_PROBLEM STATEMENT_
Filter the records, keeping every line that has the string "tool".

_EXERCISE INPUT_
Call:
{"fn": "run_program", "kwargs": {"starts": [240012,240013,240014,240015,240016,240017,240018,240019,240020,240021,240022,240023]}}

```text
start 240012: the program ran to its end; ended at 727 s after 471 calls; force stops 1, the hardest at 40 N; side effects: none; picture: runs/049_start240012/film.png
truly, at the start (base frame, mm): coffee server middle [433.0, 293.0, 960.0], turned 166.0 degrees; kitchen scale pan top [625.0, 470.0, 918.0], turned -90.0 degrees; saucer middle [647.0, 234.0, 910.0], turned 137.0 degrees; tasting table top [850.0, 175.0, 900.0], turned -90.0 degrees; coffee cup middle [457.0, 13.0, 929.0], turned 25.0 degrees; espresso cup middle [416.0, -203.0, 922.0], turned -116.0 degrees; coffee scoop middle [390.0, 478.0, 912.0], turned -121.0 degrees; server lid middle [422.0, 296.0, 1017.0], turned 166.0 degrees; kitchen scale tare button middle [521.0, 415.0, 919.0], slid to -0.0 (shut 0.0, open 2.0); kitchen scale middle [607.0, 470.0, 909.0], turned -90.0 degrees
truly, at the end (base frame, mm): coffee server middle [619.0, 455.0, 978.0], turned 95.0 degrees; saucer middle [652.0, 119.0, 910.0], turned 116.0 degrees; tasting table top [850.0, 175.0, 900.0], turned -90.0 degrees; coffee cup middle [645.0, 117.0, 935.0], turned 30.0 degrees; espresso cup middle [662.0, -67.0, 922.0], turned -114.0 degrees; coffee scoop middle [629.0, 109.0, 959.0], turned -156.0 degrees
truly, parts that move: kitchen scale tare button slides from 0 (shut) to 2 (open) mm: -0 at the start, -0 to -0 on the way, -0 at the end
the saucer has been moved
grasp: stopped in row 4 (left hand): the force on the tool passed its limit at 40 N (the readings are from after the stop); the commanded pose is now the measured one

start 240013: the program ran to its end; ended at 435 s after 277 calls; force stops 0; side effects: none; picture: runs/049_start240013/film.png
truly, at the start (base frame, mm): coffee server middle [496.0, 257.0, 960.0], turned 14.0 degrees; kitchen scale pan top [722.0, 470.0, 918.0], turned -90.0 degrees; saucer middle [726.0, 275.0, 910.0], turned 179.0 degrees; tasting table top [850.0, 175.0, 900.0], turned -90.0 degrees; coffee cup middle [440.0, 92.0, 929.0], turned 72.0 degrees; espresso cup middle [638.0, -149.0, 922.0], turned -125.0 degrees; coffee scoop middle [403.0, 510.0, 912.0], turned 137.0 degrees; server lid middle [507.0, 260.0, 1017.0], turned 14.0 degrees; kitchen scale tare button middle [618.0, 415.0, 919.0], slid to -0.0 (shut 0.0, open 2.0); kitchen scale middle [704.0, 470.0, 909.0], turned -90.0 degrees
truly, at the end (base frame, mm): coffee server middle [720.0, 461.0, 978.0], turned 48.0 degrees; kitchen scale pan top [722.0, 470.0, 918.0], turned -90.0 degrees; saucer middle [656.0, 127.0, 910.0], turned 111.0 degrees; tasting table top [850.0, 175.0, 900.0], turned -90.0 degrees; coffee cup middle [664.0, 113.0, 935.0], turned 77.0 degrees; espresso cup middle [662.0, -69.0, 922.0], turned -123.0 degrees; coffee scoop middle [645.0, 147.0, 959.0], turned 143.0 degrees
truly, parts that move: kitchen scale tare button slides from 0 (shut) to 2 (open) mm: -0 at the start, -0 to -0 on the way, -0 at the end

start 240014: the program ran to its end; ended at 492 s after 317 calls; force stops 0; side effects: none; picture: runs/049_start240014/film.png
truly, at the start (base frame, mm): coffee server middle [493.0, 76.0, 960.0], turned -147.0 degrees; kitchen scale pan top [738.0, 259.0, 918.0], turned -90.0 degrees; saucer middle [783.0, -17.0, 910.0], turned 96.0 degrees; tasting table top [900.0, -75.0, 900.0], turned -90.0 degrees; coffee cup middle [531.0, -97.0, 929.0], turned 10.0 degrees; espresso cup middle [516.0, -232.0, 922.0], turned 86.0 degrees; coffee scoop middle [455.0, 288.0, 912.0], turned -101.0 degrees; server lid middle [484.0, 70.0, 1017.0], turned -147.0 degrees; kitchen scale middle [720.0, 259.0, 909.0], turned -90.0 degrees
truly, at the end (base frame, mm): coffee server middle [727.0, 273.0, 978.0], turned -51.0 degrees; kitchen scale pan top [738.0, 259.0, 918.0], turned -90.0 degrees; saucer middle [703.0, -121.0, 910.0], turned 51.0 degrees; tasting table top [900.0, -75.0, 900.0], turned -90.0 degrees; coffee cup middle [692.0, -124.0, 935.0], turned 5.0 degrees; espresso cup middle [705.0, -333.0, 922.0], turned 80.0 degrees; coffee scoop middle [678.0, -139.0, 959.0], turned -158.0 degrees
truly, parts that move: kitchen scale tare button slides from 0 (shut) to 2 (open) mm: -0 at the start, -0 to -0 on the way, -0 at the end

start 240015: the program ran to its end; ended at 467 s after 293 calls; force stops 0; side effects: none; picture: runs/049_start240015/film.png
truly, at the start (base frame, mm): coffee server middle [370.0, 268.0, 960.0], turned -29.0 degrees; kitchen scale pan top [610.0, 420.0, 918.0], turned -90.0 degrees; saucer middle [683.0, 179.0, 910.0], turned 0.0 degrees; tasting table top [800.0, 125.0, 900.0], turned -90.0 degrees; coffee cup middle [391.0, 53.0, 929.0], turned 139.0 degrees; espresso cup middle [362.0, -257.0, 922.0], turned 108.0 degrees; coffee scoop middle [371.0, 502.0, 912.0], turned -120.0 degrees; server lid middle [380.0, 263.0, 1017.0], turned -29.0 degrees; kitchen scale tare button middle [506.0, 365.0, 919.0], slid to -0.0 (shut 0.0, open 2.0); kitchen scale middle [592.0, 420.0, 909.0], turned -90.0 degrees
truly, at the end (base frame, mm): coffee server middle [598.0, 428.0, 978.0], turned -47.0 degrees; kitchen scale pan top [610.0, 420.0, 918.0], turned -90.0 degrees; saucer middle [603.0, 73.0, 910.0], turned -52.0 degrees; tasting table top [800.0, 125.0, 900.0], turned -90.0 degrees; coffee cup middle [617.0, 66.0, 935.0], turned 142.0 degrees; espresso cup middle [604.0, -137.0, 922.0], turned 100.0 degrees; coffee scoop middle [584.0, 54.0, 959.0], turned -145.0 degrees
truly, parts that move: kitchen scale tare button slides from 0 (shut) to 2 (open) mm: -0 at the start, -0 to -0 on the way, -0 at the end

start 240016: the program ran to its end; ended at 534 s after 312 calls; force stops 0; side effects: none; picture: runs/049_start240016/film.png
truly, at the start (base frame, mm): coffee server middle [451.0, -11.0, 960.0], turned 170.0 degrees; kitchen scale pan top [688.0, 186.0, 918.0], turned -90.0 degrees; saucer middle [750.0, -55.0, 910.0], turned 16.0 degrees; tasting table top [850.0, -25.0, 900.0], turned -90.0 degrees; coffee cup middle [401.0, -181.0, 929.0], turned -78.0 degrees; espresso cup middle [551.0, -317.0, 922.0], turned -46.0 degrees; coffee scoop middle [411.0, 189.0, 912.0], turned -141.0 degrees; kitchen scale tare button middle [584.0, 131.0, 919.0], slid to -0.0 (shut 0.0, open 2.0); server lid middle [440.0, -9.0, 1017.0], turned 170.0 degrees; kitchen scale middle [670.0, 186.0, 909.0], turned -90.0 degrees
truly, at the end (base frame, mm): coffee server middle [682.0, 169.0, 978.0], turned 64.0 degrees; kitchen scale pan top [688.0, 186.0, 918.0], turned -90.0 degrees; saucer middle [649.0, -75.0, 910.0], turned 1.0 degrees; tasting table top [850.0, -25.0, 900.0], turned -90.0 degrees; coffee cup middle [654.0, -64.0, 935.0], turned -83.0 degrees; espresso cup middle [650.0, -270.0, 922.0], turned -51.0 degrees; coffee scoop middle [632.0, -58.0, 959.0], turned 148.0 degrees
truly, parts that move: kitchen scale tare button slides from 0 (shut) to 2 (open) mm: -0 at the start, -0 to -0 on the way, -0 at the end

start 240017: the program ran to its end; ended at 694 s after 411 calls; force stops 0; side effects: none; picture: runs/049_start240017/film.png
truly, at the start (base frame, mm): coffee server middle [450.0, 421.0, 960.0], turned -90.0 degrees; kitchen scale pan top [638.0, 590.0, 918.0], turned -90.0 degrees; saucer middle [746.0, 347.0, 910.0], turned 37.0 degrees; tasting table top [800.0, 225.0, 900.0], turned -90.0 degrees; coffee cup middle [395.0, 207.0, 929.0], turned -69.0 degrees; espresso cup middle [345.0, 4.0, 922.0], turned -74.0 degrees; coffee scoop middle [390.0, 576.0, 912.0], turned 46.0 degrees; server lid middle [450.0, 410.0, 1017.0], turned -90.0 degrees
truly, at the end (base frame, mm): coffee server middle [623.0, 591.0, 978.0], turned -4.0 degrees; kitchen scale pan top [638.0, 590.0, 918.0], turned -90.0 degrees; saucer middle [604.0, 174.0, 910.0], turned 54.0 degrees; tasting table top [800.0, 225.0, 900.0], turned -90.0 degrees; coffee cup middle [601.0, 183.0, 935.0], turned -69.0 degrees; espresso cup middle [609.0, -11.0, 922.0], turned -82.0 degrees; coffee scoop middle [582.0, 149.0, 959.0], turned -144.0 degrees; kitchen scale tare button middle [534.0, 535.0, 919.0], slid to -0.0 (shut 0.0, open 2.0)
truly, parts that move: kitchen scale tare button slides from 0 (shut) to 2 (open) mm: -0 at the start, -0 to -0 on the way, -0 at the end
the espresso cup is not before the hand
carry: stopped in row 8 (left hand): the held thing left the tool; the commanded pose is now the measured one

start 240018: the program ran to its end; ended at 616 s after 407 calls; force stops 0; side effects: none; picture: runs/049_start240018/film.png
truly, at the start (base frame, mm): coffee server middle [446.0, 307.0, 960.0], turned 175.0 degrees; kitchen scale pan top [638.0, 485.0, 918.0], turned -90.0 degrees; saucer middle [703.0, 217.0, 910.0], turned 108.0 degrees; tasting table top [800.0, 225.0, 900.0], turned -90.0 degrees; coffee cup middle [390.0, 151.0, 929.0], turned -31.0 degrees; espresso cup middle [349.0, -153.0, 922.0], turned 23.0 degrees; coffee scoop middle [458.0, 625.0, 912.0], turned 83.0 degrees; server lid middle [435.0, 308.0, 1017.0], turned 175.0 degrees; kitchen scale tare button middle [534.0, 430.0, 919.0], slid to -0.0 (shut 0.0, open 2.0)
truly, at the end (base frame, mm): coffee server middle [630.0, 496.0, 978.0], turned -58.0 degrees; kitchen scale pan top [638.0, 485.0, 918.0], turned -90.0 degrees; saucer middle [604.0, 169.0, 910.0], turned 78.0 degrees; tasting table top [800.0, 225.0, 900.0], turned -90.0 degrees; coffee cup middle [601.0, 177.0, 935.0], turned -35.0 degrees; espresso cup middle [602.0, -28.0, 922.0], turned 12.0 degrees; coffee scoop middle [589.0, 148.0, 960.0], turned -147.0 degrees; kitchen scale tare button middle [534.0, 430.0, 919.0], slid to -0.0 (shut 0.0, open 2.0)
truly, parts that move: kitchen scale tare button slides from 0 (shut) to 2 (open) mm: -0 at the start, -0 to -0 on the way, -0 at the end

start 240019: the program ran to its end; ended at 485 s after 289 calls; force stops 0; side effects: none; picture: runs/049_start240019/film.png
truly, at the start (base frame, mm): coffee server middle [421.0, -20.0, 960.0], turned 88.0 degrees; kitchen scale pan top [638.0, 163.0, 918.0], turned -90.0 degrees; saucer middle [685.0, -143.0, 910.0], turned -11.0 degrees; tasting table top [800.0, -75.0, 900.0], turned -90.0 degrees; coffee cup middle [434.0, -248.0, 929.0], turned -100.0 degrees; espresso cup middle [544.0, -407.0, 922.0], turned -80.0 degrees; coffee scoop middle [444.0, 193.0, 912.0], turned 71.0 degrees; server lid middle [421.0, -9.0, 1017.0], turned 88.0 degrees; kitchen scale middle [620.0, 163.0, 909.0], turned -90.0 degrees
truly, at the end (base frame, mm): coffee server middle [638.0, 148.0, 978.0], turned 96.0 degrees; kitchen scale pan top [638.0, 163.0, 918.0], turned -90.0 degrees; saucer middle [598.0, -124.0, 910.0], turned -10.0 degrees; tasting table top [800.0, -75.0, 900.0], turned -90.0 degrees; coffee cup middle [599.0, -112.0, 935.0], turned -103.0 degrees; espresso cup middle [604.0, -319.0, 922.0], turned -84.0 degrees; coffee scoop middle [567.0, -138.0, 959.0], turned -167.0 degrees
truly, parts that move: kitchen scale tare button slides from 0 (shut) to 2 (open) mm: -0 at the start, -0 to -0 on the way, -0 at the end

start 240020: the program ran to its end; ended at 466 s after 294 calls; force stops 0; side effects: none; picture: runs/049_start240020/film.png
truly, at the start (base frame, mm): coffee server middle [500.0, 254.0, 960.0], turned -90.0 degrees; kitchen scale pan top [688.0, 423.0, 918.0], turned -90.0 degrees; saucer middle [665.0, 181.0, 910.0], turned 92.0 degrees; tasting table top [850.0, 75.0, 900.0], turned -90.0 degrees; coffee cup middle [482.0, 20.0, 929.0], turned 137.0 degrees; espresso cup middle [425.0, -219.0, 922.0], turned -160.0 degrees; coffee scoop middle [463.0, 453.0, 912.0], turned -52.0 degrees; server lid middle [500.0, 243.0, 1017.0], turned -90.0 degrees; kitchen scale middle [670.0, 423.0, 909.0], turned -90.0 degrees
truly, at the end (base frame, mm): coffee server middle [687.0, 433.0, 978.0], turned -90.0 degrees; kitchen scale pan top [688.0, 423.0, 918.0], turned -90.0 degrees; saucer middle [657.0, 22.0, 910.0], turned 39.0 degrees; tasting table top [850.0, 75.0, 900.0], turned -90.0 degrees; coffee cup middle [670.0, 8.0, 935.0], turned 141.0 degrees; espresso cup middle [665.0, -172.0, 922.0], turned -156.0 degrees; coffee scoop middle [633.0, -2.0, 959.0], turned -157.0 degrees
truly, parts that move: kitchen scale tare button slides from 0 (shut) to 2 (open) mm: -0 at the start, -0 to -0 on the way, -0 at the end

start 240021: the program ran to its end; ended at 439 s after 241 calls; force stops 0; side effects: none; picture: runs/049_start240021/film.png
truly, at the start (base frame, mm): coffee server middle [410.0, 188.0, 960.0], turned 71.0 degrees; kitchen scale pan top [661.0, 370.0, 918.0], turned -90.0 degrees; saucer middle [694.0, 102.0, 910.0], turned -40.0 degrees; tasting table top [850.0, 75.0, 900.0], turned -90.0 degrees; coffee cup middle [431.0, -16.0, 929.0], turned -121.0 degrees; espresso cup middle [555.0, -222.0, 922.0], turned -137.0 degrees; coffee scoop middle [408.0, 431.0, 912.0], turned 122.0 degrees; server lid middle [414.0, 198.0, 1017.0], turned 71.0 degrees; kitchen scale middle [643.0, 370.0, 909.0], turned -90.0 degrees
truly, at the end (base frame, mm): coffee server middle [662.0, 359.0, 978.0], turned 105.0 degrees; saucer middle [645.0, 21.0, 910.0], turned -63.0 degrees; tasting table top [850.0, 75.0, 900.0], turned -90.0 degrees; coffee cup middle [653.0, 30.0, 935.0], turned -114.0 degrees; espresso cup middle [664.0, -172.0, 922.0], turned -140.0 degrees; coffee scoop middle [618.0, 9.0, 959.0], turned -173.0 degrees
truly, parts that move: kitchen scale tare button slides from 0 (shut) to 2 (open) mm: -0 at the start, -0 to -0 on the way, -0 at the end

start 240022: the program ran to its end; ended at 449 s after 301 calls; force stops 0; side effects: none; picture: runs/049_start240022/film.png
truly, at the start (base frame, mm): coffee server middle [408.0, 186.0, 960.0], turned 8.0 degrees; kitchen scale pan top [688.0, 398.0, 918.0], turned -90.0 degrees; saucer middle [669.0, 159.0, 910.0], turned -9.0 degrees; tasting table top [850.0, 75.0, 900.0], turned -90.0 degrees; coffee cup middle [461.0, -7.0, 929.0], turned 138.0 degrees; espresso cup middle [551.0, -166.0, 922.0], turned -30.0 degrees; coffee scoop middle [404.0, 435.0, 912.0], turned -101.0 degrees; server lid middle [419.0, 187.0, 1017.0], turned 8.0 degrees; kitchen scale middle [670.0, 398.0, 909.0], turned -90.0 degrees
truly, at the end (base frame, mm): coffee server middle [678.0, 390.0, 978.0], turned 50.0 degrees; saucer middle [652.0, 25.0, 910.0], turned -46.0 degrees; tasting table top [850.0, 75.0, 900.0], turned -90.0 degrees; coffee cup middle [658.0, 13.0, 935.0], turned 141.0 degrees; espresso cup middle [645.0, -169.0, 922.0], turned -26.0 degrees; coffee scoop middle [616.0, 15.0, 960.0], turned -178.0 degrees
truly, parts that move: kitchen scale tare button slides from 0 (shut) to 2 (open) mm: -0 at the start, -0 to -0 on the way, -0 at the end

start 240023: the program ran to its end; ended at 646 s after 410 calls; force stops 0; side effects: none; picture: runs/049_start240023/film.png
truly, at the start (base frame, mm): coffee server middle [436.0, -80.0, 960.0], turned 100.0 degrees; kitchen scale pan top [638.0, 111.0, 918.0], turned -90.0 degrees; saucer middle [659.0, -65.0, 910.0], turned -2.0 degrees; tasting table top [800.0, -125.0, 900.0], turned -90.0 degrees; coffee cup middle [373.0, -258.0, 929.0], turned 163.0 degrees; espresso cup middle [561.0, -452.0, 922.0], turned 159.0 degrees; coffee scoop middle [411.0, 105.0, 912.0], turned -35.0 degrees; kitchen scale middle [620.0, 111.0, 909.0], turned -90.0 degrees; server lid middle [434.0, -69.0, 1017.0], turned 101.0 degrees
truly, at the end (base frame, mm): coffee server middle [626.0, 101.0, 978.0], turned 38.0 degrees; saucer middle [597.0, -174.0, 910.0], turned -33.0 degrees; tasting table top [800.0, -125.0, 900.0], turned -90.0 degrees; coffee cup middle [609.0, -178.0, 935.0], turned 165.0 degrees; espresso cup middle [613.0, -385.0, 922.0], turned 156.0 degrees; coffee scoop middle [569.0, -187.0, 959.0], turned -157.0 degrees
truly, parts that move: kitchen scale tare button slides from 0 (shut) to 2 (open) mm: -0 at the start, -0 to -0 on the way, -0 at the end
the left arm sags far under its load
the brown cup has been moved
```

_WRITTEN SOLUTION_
grasp: stopped in row 4 (left hand): the force on the tool passed its limit at 40 N (the readings are from after the stop); the commanded pose is now the measured one
carry: stopped in row 8 (left hand): the held thing left the tool; the commanded pose is now the measured one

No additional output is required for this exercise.